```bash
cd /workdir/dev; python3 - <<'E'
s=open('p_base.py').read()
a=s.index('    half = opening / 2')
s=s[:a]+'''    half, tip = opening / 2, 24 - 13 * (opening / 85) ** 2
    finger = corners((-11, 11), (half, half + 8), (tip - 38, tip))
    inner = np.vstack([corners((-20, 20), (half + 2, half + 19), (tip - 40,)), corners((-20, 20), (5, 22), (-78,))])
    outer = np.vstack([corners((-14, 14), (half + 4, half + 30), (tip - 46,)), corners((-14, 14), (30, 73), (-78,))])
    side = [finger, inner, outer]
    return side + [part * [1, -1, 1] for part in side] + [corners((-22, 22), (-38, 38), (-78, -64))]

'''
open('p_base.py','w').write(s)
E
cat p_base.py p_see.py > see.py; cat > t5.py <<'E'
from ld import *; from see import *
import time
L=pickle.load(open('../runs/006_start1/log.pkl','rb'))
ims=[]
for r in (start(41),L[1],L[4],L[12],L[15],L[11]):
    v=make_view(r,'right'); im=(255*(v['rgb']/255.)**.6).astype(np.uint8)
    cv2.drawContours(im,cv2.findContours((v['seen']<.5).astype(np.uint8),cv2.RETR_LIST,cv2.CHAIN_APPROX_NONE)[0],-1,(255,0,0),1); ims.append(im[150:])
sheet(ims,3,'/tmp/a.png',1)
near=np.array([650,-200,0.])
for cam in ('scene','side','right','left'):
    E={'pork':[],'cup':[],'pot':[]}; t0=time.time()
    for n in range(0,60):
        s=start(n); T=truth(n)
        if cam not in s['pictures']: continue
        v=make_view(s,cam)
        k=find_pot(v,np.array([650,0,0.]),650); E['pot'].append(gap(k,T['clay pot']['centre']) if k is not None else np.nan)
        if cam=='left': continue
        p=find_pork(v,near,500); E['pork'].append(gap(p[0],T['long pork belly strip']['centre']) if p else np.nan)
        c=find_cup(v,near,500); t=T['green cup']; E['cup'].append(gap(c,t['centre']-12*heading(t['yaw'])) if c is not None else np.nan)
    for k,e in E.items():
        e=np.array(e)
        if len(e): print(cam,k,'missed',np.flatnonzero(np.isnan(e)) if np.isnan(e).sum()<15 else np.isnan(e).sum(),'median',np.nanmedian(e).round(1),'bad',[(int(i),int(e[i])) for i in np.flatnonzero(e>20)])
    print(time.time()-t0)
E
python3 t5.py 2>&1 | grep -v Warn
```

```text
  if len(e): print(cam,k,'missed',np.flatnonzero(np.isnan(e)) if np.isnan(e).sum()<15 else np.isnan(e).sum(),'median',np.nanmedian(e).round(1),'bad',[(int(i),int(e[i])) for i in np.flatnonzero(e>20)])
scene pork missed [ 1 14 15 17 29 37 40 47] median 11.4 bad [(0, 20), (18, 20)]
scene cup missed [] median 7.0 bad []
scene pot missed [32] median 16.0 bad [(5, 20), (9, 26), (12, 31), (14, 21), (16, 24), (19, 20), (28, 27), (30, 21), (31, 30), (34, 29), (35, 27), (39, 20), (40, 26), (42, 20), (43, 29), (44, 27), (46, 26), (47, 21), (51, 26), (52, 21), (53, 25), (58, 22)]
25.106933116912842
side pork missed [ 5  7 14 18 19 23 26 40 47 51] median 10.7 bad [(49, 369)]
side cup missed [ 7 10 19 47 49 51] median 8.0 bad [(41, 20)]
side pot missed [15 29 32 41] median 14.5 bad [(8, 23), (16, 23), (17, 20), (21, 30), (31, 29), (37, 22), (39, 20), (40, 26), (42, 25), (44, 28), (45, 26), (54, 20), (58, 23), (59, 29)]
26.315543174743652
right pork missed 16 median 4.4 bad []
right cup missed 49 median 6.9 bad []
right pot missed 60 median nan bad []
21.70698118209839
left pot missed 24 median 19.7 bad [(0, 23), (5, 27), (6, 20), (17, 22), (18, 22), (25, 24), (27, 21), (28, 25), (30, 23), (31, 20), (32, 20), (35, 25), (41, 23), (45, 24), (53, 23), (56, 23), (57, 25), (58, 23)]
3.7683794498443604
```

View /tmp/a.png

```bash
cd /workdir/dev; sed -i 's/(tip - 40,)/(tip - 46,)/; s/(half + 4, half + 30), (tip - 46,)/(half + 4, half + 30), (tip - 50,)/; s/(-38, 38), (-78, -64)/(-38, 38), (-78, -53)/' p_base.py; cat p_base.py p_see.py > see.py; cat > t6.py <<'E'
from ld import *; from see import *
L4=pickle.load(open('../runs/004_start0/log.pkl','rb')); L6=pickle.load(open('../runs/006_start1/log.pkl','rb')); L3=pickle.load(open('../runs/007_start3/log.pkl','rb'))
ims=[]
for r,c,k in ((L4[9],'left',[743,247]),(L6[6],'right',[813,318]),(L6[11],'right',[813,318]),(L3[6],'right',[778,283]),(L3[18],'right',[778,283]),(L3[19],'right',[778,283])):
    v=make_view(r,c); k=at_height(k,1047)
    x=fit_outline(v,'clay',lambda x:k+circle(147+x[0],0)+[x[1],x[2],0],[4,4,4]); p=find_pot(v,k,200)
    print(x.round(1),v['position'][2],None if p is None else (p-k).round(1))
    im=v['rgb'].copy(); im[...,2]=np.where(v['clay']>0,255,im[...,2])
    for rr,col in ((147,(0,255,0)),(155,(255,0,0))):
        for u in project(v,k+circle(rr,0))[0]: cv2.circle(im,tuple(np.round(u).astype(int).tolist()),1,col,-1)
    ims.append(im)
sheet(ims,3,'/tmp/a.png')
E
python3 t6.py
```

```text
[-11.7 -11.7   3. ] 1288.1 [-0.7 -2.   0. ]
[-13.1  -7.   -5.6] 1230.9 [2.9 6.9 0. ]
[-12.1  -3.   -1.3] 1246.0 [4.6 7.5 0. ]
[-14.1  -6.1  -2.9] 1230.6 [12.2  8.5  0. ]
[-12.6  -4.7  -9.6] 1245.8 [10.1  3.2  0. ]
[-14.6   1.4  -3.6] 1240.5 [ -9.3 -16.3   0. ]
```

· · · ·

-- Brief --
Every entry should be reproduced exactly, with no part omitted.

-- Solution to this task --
```bash
cd /workdir/dev; python3 - <<'E'
s=open('p_base.py').read()
a=s.index('    half = opening / 2')
s=s[:a]+'''    half, tip = opening / 2, 24 - 13 * (opening / 85) ** 2
    finger = corners((-11, 11), (half, half + 8), (tip - 38, tip))
    inner = np.vstack([corners((-20, 20), (half + 2, half + 19), (tip - 40,)), corners((-20, 20), (5, 22), (-78,))])
    outer = np.vstack([corners((-14, 14), (half + 4, half + 30), (tip - 46,)), corners((-14, 14), (30, 73), (-78,))])
    side = [finger, inner, outer]
    return side + [part * [1, -1, 1] for part in side] + [corners((-22, 22), (-38, 38), (-78, -64))]

'''
open('p_base.py','w').write(s)
E
cat p_base.py p_see.py > see.py; cat > t5.py <<'E'
from ld import *; from see import *
import time
L=pickle.load(open('../runs/006_start1/log.pkl','rb'))
ims=[]
for r in (start(41),L[1],L[4],L[12],L[15],L[11]):
    v=make_view(r,'right'); im=(255*(v['rgb']/255.)**.6).astype(np.uint8)
    cv2.drawContours(im,cv2.findContours((v['seen']<.5).astype(np.uint8),cv2.RETR_LIST,cv2.CHAIN_APPROX_NONE)[0],-1,(255,0,0),1); ims.append(im[150:])
sheet(ims,3,'/tmp/a.png',1)
near=np.array([650,-200,0.])
for cam in ('scene','side','right','left'):
    E={'pork':[],'cup':[],'pot':[]}; t0=time.time()
    for n in range(0,60):
        s=start(n); T=truth(n)
        if cam not in s['pictures']: continue
        v=make_view(s,cam)
        k=find_pot(v,np.array([650,0,0.]),650); E['pot'].append(gap(k,T['clay pot']['centre']) if k is not None else np.nan)
        if cam=='left': continue
        p=find_pork(v,near,500); E['pork'].append(gap(p[0],T['long pork belly strip']['centre']) if p else np.nan)
        c=find_cup(v,near,500); t=T['green cup']; E['cup'].append(gap(c,t['centre']-12*heading(t['yaw'])) if c is not None else np.nan)
    for k,e in E.items():
        e=np.array(e)
        if len(e): print(cam,k,'missed',np.flatnonzero(np.isnan(e)) if np.isnan(e).sum()<15 else np.isnan(e).sum(),'median',np.nanmedian(e).round(1),'bad',[(int(i),int(e[i])) for i in np.flatnonzero(e>20)])
    print(time.time()-t0)
E
python3 t5.py 2>&1 | grep -v Warn
```

```text
  if len(e): print(cam,k,'missed',np.flatnonzero(np.isnan(e)) if np.isnan(e).sum()<15 else np.isnan(e).sum(),'median',np.nanmedian(e).round(1),'bad',[(int(i),int(e[i])) for i in np.flatnonzero(e>20)])
scene pork missed [ 1 14 15 17 29 37 40 47] median 11.4 bad [(0, 20), (18, 20)]
scene cup missed [] median 7.0 bad []
scene pot missed [32] median 16.0 bad [(5, 20), (9, 26), (12, 31), (14, 21), (16, 24), (19, 20), (28, 27), (30, 21), (31, 30), (34, 29), (35, 27), (39, 20), (40, 26), (42, 20), (43, 29), (44, 27), (46, 26), (47, 21), (51, 26), (52, 21), (53, 25), (58, 22)]
25.106933116912842
side pork missed [ 5  7 14 18 19 23 26 40 47 51] median 10.7 bad [(49, 369)]
side cup missed [ 7 10 19 47 49 51] median 8.0 bad [(41, 20)]
side pot missed [15 29 32 41] median 14.5 bad [(8, 23), (16, 23), (17, 20), (21, 30), (31, 29), (37, 22), (39, 20), (40, 26), (42, 25), (44, 28), (45, 26), (54, 20), (58, 23), (59, 29)]
26.315543174743652
right pork missed 16 median 4.4 bad []
right cup missed 49 median 6.9 bad []
right pot missed 60 median nan bad []
21.70698118209839
left pot missed 24 median 19.7 bad [(0, 23), (5, 27), (6, 20), (17, 22), (18, 22), (25, 24), (27, 21), (28, 25), (30, 23), (31, 20), (32, 20), (35, 25), (41, 23), (45, 24), (53, 23), (56, 23), (57, 25), (58, 23)]
3.7683794498443604
```

View /tmp/a.png

```bash
cd /workdir/dev; sed -i 's/(tip - 40,)/(tip - 46,)/; s/(half + 4, half + 30), (tip - 46,)/(half + 4, half + 30), (tip - 50,)/; s/(-38, 38), (-78, -64)/(-38, 38), (-78, -53)/' p_base.py; cat p_base.py p_see.py > see.py; cat > t6.py <<'E'
from ld import *; from see import *
L4=pickle.load(open('../runs/004_start0/log.pkl','rb')); L6=pickle.load(open('../runs/006_start1/log.pkl','rb')); L3=pickle.load(open('../runs/007_start3/log.pkl','rb'))
ims=[]
for r,c,k in ((L4[9],'left',[743,247]),(L6[6],'right',[813,318]),(L6[11],'right',[813,318]),(L3[6],'right',[778,283]),(L3[18],'right',[778,283]),(L3[19],'right',[778,283])):
    v=make_view(r,c); k=at_height(k,1047)
    x=fit_outline(v,'clay',lambda x:k+circle(147+x[0],0)+[x[1],x[2],0],[4,4,4]); p=find_pot(v,k,200)
    print(x.round(1),v['position'][2],None if p is None else (p-k).round(1))
    im=v['rgb'].copy(); im[...,2]=np.where(v['clay']>0,255,im[...,2])
    for rr,col in ((147,(0,255,0)),(155,(255,0,0))):
        for u in project(v,k+circle(rr,0))[0]: cv2.circle(im,tuple(np.round(u).astype(int).tolist()),1,col,-1)
    ims.append(im)
sheet(ims,3,'/tmp/a.png')
E
python3 t6.py
```

```text
[-11.7 -11.7   3. ] 1288.1 [-0.7 -2.   0. ]
[-13.1  -7.   -5.6] 1230.9 [2.9 6.9 0. ]
[-12.1  -3.   -1.3] 1246.0 [4.6 7.5 0. ]
[-14.1  -6.1  -2.9] 1230.6 [12.2  8.5  0. ]
[-12.6  -4.7  -9.6] 1245.8 [10.1  3.2  0. ]
[-14.6   1.4  -3.6] 1240.5 [ -9.3 -16.3   0. ]
```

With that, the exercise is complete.